Does this feel like freedom?
by Tom Sullivan


“Madness. Madness.”

The Memorial Day service in front of city hall a few years ago blared Lee Greenwood’s “God Bless the U.S.A.” over loudspeakers at the end of the program. As the song played in the plaza, a woman came out of the crowd holding an American flag and began dancing with it. It was a dervishy, solo flag-team kind of performance. She twirled and dipped and waved around the stars and stripes, gazing upon it as if in religious ecstasy.

“… where at least I know I’m free.”

Yeah, it was a little creepy. It was a preview of what has since become the alternative universe where the coal mines are coming back and everyone packs a pistol to celebrate freedom. We’ve seen over the last few days what else is alternative about that America. Sadly, that’s not the whole of it.
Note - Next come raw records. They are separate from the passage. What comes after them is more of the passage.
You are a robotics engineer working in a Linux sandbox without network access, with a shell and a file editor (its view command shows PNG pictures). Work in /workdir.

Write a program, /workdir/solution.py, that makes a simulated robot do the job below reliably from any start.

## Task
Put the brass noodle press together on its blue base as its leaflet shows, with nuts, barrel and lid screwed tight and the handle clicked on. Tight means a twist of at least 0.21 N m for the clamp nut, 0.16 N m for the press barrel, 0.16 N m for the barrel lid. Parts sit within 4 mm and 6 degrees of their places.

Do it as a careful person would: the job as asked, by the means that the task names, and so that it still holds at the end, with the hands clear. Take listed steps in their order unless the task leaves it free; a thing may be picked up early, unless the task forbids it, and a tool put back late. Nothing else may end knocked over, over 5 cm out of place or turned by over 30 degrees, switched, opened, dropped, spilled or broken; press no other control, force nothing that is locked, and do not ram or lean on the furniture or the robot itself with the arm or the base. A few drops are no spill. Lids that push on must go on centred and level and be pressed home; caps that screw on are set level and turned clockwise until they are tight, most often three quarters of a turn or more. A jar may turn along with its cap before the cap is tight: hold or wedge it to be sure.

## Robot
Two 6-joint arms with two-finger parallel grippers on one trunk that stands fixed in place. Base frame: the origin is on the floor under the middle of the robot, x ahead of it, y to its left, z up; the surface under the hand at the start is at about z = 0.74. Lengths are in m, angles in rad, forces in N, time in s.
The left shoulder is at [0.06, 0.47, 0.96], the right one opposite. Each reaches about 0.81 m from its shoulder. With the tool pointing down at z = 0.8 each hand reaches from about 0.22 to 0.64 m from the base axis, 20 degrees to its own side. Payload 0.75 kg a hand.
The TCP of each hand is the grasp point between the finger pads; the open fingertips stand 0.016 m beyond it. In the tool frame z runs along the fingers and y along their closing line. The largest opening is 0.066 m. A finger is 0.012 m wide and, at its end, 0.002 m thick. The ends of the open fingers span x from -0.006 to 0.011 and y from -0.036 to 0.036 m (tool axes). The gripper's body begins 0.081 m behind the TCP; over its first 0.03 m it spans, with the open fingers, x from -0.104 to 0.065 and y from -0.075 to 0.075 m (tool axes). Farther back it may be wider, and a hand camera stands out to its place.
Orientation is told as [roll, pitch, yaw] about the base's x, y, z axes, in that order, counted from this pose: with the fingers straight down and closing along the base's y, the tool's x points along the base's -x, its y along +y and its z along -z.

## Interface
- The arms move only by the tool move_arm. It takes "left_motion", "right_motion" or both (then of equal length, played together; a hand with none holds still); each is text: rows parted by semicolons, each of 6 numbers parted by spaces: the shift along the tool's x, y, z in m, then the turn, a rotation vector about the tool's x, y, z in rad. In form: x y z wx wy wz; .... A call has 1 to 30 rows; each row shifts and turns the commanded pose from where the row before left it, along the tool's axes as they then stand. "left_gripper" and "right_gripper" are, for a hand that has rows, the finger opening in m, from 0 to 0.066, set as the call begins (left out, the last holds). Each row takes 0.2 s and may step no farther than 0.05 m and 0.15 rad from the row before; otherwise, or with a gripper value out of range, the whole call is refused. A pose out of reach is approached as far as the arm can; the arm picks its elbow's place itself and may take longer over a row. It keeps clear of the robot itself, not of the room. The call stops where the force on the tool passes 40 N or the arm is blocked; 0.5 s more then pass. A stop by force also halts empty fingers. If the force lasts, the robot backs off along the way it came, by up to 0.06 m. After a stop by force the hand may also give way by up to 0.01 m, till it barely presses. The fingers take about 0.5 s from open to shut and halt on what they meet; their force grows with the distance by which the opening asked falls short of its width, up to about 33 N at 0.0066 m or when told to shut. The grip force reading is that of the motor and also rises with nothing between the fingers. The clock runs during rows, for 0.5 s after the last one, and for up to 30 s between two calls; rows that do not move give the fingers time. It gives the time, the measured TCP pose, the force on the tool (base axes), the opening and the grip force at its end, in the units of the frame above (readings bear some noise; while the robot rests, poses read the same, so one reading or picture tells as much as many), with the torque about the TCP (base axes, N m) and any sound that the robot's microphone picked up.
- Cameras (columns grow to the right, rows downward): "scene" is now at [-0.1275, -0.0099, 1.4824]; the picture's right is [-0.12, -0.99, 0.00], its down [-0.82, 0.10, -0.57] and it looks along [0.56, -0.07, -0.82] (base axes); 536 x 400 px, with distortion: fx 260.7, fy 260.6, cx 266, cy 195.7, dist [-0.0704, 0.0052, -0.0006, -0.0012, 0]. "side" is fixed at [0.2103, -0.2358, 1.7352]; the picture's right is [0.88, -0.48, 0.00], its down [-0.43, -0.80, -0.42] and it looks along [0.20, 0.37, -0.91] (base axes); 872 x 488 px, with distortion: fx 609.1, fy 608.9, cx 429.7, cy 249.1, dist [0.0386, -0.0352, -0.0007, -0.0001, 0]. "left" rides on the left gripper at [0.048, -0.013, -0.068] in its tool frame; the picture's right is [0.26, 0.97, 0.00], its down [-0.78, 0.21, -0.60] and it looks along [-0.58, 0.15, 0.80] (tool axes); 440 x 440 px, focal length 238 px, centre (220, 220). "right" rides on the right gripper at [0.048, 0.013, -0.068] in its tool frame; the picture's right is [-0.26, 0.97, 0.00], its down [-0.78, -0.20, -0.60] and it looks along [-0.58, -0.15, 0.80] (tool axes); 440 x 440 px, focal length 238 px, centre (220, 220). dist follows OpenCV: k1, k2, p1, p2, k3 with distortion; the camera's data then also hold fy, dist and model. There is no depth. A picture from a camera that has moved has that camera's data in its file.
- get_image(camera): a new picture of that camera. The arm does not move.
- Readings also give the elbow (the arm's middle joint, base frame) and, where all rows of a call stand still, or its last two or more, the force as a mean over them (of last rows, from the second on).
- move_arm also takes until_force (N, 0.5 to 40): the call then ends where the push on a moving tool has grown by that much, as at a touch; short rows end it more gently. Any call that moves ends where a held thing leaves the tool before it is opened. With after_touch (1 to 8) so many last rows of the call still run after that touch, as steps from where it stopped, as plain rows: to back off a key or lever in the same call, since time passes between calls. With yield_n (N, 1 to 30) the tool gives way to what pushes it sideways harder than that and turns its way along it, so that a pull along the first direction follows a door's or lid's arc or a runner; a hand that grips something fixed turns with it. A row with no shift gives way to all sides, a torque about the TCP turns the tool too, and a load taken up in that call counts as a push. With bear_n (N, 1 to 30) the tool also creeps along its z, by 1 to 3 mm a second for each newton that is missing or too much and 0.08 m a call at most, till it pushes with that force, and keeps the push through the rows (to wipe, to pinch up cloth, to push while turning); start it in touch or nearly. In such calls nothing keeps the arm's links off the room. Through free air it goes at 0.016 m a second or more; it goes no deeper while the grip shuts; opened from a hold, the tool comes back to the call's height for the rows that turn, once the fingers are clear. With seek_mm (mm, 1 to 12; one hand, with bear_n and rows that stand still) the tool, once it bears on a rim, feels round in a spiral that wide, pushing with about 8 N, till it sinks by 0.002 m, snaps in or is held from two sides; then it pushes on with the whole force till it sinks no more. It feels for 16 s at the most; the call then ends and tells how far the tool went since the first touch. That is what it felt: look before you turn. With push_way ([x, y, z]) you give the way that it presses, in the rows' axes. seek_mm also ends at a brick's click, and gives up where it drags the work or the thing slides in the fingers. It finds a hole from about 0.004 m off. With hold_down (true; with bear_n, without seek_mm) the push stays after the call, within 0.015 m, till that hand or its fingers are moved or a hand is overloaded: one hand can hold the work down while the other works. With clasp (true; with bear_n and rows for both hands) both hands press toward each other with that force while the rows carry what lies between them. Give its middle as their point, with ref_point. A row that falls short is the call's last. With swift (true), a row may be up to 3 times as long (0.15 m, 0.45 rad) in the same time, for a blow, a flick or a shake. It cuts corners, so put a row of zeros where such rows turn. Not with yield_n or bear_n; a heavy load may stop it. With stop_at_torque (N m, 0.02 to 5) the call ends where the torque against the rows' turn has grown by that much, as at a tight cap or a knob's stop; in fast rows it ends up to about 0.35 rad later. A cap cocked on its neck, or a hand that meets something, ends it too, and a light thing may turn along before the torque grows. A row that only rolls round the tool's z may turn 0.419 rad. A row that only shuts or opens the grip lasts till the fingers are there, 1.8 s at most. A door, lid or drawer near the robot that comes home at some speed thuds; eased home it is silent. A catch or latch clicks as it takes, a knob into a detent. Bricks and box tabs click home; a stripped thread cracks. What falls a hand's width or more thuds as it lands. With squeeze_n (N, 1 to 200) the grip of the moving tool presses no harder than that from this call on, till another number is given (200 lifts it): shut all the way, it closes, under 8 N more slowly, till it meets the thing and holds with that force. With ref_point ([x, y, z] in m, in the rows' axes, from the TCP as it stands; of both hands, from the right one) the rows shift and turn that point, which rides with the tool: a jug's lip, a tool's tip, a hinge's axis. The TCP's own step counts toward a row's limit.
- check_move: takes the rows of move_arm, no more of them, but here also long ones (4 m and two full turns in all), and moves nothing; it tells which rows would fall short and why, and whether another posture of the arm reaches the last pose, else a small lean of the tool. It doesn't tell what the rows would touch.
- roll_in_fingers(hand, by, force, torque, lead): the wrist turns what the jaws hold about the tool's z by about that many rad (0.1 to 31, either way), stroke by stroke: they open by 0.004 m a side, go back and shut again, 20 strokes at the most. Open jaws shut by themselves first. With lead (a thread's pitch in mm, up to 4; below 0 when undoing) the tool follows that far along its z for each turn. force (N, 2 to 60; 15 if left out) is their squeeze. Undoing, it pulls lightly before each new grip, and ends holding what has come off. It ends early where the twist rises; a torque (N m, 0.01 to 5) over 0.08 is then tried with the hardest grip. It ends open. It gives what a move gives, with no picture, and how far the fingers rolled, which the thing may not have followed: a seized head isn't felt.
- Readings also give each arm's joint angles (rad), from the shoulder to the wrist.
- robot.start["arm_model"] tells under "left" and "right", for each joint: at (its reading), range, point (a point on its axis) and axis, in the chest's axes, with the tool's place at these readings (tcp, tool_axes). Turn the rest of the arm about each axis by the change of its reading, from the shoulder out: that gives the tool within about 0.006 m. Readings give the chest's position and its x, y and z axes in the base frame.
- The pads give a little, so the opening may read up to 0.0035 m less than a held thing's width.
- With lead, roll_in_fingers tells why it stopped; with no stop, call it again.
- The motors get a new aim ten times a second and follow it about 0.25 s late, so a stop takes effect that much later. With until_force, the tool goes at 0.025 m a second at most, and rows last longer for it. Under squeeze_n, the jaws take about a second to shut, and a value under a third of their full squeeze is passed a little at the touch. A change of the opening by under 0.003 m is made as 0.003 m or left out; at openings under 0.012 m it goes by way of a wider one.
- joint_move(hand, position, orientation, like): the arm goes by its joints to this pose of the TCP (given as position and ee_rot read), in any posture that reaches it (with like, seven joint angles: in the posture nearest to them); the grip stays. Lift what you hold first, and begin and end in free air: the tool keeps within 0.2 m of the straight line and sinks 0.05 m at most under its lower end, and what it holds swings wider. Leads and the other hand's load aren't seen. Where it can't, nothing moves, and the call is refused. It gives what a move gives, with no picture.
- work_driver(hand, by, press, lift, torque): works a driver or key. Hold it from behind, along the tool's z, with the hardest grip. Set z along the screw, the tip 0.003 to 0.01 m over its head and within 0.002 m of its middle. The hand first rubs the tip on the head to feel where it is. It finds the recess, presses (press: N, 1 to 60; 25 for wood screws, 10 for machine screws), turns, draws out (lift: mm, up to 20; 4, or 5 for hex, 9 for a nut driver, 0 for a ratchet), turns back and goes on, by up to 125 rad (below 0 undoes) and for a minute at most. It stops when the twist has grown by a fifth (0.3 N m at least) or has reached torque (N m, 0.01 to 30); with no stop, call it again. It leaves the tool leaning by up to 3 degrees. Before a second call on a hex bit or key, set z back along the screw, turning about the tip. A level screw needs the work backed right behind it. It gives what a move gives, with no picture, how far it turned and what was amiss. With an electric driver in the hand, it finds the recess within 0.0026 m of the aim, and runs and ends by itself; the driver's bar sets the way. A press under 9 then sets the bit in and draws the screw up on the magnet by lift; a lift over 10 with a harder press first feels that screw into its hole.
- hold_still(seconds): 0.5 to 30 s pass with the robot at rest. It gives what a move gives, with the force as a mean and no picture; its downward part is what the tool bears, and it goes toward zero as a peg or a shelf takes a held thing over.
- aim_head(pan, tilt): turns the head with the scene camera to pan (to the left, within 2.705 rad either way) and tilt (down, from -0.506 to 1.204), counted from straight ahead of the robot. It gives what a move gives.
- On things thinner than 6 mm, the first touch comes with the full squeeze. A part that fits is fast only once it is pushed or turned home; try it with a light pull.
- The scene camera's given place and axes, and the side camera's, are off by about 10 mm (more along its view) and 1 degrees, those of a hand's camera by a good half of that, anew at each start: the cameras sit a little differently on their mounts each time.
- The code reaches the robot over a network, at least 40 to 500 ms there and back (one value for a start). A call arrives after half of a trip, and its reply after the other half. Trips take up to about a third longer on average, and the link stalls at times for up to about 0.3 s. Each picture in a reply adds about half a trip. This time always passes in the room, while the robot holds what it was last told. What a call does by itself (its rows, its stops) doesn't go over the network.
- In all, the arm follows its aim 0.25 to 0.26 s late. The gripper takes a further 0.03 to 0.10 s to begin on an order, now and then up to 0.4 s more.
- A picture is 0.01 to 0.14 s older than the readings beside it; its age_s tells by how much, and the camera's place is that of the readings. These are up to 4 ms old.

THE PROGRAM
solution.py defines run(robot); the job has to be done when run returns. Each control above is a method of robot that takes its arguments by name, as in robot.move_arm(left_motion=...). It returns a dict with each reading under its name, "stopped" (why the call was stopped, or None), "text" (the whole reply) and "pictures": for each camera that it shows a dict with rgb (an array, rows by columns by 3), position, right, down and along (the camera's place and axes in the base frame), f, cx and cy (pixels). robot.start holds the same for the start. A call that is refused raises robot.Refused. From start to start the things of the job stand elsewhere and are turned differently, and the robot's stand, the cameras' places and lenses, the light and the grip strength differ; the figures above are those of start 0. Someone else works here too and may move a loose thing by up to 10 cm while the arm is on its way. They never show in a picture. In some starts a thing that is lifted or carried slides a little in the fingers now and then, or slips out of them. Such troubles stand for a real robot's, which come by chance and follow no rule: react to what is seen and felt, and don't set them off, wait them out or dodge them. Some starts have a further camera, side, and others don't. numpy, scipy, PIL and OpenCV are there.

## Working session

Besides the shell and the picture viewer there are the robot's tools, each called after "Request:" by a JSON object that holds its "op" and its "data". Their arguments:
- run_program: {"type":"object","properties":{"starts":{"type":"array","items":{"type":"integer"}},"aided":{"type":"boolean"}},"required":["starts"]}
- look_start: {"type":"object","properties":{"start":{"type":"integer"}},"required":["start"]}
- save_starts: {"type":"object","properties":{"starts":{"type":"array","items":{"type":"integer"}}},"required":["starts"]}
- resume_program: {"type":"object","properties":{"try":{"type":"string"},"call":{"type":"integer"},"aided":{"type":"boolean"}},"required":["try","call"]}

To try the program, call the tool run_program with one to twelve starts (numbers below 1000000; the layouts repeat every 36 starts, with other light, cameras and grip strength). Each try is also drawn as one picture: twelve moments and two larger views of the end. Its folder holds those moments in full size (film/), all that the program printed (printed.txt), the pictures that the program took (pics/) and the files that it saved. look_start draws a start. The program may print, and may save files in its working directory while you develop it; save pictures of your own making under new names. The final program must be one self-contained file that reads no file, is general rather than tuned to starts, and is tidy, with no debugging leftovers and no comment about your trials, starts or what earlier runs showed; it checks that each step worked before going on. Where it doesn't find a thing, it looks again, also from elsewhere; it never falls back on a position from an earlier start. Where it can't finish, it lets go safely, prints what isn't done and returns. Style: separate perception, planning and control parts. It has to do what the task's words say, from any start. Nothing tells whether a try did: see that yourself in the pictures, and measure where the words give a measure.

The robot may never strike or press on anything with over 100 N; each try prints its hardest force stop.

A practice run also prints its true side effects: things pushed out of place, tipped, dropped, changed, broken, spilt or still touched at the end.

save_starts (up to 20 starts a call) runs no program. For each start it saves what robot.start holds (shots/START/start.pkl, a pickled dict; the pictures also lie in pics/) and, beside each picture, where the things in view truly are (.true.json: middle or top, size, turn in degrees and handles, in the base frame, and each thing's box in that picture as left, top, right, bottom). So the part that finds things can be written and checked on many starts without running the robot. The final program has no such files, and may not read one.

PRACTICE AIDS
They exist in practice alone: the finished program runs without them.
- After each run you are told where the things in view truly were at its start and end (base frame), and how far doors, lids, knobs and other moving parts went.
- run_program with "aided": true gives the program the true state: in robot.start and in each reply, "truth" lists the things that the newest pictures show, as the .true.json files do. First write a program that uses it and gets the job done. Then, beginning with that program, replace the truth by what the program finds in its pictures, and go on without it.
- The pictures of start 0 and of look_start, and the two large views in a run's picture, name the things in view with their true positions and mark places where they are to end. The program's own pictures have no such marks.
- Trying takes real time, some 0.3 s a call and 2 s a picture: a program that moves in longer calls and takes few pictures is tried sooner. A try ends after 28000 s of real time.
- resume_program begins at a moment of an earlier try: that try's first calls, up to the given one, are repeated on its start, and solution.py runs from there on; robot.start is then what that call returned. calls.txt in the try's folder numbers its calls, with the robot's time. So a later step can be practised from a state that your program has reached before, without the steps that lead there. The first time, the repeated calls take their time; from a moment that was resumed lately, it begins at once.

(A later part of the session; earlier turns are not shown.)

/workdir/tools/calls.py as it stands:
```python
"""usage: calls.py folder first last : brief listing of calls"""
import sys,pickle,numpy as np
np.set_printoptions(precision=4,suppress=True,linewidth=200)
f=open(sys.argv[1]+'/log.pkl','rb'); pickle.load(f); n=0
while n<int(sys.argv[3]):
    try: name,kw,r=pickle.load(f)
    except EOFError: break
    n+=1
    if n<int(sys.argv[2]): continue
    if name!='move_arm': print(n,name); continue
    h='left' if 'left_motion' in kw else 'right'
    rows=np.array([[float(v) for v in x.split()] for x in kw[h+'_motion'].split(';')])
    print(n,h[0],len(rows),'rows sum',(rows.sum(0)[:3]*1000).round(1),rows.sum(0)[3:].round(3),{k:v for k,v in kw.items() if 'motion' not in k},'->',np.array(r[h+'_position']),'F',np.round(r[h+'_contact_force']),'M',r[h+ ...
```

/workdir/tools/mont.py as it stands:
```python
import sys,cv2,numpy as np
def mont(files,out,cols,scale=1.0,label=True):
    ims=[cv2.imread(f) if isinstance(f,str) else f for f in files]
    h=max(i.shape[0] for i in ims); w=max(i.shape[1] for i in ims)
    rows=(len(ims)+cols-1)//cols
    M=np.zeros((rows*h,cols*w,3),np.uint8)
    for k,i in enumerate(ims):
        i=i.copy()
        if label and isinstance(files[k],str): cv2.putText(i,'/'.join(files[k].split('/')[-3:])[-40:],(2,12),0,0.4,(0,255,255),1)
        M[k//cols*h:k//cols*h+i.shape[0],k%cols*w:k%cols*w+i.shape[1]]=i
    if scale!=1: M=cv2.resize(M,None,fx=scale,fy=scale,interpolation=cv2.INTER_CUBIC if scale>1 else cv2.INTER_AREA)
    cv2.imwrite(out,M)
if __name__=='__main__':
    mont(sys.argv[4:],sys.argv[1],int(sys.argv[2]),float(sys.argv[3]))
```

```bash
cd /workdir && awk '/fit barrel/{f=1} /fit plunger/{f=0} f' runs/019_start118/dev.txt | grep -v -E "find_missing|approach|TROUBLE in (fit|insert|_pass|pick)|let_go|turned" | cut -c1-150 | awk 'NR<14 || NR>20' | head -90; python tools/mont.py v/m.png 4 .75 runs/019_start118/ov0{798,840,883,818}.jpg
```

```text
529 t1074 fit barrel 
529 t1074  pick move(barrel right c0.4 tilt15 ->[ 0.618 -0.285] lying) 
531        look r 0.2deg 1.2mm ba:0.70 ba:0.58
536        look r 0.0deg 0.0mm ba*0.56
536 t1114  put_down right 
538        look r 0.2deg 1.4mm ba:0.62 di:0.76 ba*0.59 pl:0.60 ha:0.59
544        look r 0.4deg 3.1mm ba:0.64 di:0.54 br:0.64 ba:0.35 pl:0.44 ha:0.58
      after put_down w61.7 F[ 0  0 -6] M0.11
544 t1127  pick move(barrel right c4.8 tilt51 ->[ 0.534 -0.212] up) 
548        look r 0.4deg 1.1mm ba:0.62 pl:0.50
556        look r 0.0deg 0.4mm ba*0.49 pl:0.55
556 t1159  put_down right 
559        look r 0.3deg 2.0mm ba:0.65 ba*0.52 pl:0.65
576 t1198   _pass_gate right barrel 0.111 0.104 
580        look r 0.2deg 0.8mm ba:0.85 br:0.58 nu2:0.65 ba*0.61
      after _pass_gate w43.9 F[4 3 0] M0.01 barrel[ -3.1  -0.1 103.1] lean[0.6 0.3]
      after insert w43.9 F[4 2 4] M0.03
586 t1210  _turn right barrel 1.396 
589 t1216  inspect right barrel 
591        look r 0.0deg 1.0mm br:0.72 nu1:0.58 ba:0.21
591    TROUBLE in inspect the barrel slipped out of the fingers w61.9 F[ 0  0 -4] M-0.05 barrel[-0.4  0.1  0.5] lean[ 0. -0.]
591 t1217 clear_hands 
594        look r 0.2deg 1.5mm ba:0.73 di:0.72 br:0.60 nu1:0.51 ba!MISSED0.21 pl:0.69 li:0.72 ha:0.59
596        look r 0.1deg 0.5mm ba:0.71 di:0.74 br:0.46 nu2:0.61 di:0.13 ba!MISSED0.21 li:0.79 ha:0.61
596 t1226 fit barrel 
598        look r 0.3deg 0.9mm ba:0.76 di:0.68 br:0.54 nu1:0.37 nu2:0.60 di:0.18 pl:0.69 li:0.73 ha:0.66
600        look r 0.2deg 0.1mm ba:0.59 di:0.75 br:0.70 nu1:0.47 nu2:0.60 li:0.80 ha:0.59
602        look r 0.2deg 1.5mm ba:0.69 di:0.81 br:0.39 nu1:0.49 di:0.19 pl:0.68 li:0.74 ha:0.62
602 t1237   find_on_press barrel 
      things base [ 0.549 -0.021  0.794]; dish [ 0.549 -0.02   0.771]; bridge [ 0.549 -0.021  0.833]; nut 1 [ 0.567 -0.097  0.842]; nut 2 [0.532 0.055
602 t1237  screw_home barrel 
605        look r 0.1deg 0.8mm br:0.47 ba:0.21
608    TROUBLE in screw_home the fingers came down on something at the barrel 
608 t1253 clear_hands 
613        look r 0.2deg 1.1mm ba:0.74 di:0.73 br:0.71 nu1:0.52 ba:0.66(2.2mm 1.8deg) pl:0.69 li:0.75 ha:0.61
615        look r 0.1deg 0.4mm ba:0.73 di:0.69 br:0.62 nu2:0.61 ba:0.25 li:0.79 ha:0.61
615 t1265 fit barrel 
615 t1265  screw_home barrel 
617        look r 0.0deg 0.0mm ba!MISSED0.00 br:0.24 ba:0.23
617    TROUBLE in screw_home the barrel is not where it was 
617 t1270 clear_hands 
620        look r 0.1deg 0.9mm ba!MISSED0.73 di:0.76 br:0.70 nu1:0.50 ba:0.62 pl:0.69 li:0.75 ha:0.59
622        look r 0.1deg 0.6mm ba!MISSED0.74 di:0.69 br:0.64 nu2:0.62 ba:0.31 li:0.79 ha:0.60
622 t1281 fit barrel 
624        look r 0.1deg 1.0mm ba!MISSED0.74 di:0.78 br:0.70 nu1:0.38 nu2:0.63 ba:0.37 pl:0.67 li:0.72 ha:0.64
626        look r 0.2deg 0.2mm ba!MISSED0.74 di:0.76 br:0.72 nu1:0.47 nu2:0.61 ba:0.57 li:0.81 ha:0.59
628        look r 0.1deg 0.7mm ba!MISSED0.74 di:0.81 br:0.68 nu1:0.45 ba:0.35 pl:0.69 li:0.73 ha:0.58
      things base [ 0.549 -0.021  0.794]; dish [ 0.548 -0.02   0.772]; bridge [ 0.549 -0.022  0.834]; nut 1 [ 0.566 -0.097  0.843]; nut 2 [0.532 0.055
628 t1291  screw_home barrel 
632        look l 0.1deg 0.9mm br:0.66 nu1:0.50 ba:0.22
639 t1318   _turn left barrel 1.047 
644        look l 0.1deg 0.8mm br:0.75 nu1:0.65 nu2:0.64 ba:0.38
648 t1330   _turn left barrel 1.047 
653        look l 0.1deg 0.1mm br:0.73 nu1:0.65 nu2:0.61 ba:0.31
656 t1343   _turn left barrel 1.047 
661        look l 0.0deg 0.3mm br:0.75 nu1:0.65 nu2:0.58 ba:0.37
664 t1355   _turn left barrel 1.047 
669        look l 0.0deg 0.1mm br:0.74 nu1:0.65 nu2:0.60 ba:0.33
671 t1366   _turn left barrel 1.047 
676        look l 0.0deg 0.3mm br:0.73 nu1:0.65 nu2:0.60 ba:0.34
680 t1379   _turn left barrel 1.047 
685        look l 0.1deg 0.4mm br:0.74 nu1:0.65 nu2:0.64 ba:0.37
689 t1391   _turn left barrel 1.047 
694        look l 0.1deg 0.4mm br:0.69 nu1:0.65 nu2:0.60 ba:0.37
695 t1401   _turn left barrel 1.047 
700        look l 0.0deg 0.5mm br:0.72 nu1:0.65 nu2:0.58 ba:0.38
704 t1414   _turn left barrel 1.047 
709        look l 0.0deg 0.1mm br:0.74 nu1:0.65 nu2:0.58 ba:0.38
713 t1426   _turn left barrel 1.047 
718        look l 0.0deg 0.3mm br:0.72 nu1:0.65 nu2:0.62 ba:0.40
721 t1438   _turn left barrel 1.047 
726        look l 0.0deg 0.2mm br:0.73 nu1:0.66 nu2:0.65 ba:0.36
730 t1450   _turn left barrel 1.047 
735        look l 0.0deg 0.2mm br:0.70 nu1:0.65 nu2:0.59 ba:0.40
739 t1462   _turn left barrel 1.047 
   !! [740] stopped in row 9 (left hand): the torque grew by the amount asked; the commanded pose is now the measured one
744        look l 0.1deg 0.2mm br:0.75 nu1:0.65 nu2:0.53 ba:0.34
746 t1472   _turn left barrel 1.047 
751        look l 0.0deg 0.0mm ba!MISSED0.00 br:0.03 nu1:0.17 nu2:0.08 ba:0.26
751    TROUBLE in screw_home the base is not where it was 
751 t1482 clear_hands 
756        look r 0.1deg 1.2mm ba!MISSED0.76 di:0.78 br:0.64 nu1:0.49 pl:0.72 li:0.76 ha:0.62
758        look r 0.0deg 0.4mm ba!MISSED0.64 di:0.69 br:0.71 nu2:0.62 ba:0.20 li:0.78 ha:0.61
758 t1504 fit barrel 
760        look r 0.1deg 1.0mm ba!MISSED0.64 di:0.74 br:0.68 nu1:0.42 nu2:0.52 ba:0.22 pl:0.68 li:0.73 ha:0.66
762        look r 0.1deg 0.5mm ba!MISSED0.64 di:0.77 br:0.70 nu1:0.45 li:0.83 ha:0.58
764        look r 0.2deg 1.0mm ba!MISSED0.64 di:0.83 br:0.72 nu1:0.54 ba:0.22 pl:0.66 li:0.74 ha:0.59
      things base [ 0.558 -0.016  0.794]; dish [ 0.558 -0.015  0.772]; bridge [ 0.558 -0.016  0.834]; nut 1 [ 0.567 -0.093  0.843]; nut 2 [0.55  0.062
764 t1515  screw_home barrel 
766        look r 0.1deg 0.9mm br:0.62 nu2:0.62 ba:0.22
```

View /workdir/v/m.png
More Americans were displaced by the financial crisis than by the 1930s Dust Bowl. Fewer than one-third may ever own homes again.

Does this feel like freedom?

A generation of young people are unemployed or underemployed at double the national average. Employers pay them disporoportionally less when they do land jobs.

Does this feel like freedom?

“The basic problem,” writes David Leonhardt, “is that most families used to receive something approaching their fair share of economic growth, and they don’t anymore.” Yet few question the economic system they serve that no longer serves them.

Does this feel like freedom?

A gunman murders 59 and wounds over 500 at a country music concert.

Does this feel like freedom?

Innocent black women and men must worry when police approach that even if they comply with requests they might be gunned down, point-blank. Even when they called the police for help.

Does this feel like freedom?

Hate crimes have jumped by nearly 20 percent in major U.S. cities through much of this year, after increasing nationally by 5 percent last year.

Does this feel like freedom?

Police who once carried revolvers acquire grenade launchers, bayonets and large-caliber weapons. They deploy chemical weapons (“the new firehose“) against protesters, wear body armor, and carry military rifles in our streets. Many Americans approve.

Does this feel like freedom?

Bribe world soccer officials and they’ll face arrest for racketeering, bribery, money laundering and fraud. But Wall Street bankers can cheat millions out of billions, crash the world economy, commit systematic securities and foreclosure fraud, throw millions of families into the streets, and they draw a bailout from Uncle Sam and eight-figure bonuses. American justice cannot or will not hold them accountable.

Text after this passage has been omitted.